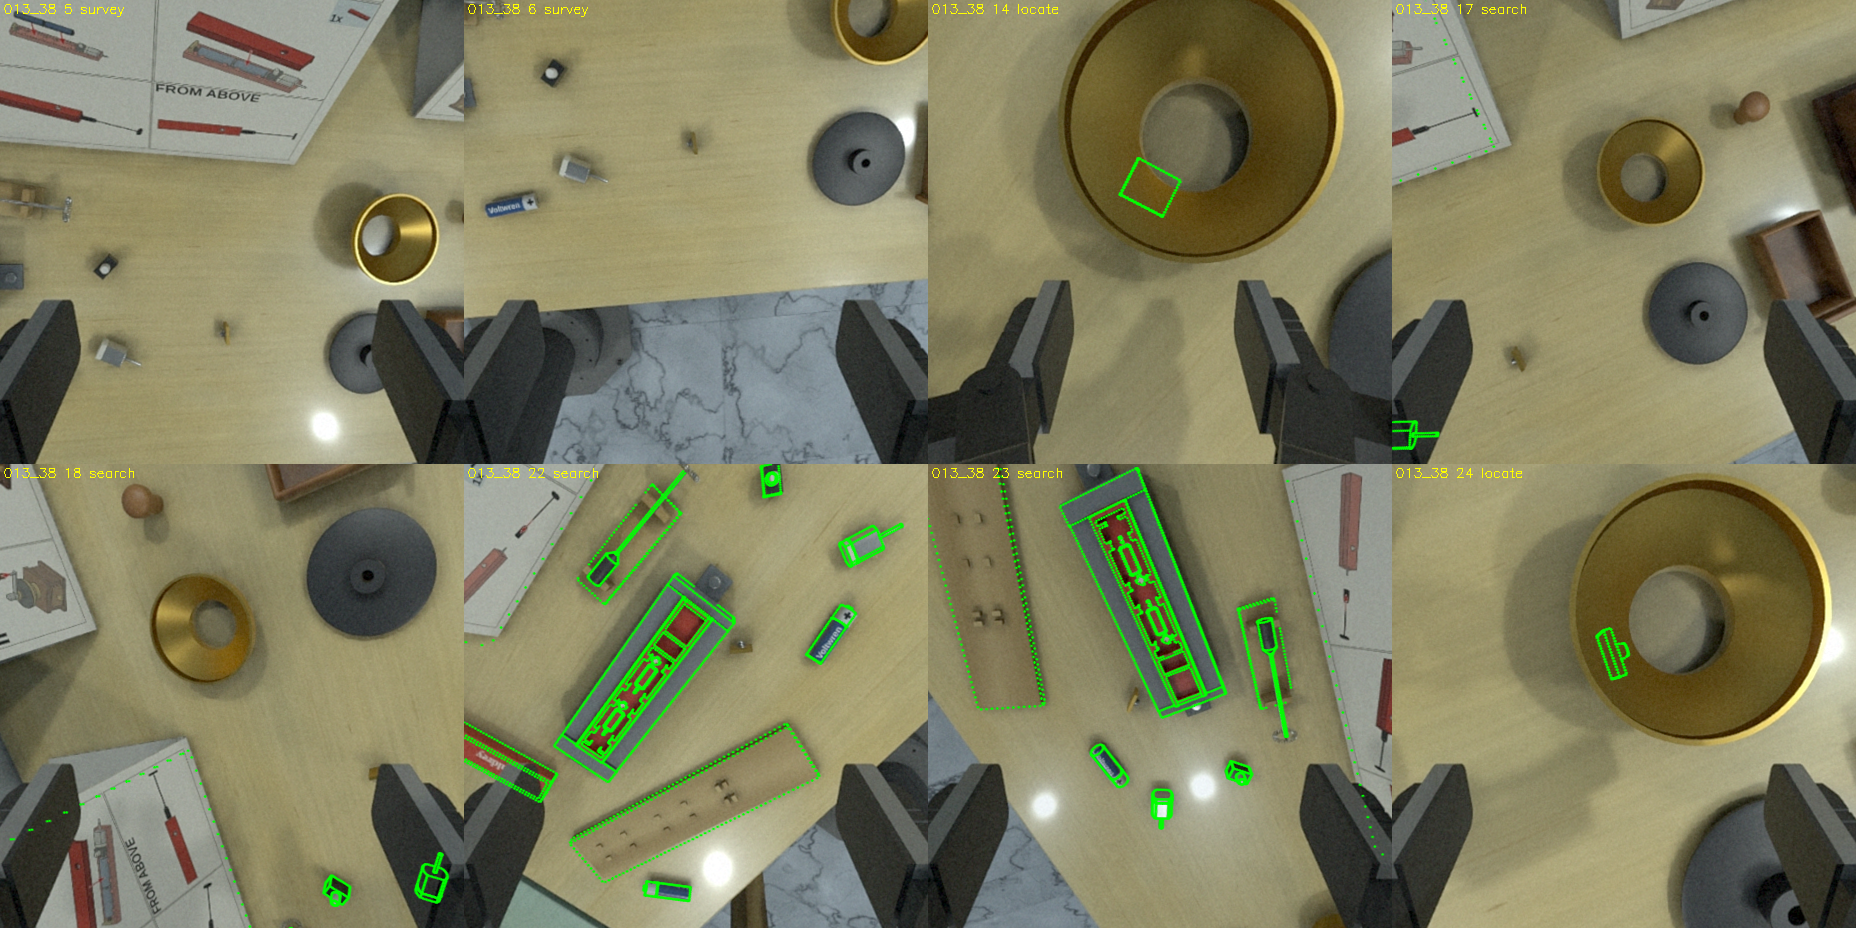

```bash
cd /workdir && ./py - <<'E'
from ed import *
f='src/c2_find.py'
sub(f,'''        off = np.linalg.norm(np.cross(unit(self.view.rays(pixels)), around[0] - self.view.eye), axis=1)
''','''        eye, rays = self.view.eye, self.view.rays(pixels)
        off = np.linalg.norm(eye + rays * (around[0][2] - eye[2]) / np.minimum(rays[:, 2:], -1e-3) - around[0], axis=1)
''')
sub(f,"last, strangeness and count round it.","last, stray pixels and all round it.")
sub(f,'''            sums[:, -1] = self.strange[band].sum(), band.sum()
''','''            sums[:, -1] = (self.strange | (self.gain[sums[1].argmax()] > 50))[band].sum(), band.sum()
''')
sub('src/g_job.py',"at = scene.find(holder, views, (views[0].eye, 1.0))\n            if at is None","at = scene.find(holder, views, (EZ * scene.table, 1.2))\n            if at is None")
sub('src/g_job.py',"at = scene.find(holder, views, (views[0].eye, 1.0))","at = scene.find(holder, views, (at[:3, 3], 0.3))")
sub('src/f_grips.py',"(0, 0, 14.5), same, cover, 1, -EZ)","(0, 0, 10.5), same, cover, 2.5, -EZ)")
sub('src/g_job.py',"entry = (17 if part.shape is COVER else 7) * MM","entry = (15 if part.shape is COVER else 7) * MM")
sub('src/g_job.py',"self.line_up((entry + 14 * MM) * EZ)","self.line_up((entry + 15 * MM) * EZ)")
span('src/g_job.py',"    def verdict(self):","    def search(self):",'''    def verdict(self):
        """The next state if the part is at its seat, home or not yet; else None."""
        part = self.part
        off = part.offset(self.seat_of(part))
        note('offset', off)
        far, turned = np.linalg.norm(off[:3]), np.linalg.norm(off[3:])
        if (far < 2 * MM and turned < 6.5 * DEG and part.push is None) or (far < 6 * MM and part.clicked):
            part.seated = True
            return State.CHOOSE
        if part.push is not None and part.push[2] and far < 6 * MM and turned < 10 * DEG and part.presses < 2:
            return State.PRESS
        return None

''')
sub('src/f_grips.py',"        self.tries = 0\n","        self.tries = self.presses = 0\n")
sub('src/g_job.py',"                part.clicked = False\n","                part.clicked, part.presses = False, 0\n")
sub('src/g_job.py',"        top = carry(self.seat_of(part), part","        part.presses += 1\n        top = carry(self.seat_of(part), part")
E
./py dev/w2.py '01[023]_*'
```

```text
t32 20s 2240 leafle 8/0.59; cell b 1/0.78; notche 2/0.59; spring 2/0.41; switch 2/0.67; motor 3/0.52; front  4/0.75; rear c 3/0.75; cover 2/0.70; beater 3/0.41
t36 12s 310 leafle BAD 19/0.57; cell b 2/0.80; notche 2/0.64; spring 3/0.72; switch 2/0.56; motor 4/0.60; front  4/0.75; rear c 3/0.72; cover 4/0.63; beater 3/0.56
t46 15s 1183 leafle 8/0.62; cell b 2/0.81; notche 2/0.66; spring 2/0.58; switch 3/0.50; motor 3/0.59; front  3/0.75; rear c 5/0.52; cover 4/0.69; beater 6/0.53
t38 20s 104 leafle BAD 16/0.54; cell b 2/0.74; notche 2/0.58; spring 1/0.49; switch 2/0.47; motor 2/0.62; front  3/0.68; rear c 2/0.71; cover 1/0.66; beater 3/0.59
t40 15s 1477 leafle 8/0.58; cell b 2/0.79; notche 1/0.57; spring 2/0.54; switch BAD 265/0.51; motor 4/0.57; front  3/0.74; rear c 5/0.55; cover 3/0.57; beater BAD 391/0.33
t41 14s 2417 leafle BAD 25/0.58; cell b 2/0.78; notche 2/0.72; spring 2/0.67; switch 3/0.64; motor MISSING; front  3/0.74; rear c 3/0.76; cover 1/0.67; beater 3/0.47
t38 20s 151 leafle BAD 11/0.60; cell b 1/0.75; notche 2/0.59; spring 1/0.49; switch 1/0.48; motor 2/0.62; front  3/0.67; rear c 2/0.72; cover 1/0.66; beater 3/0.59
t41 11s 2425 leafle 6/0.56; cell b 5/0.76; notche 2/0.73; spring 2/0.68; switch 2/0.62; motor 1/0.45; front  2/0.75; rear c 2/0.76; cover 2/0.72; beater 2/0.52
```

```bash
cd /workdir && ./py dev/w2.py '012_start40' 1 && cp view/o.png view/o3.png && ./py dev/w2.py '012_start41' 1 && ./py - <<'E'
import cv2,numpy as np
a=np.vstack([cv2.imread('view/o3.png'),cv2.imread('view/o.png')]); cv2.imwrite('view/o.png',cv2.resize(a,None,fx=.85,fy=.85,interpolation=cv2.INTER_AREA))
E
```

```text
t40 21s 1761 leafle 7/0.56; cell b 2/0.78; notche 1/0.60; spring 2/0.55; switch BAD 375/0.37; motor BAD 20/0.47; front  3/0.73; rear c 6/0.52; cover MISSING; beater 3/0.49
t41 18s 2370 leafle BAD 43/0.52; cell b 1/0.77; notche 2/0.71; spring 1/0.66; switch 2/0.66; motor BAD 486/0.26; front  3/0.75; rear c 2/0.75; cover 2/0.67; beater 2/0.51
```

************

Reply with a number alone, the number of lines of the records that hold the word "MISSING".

2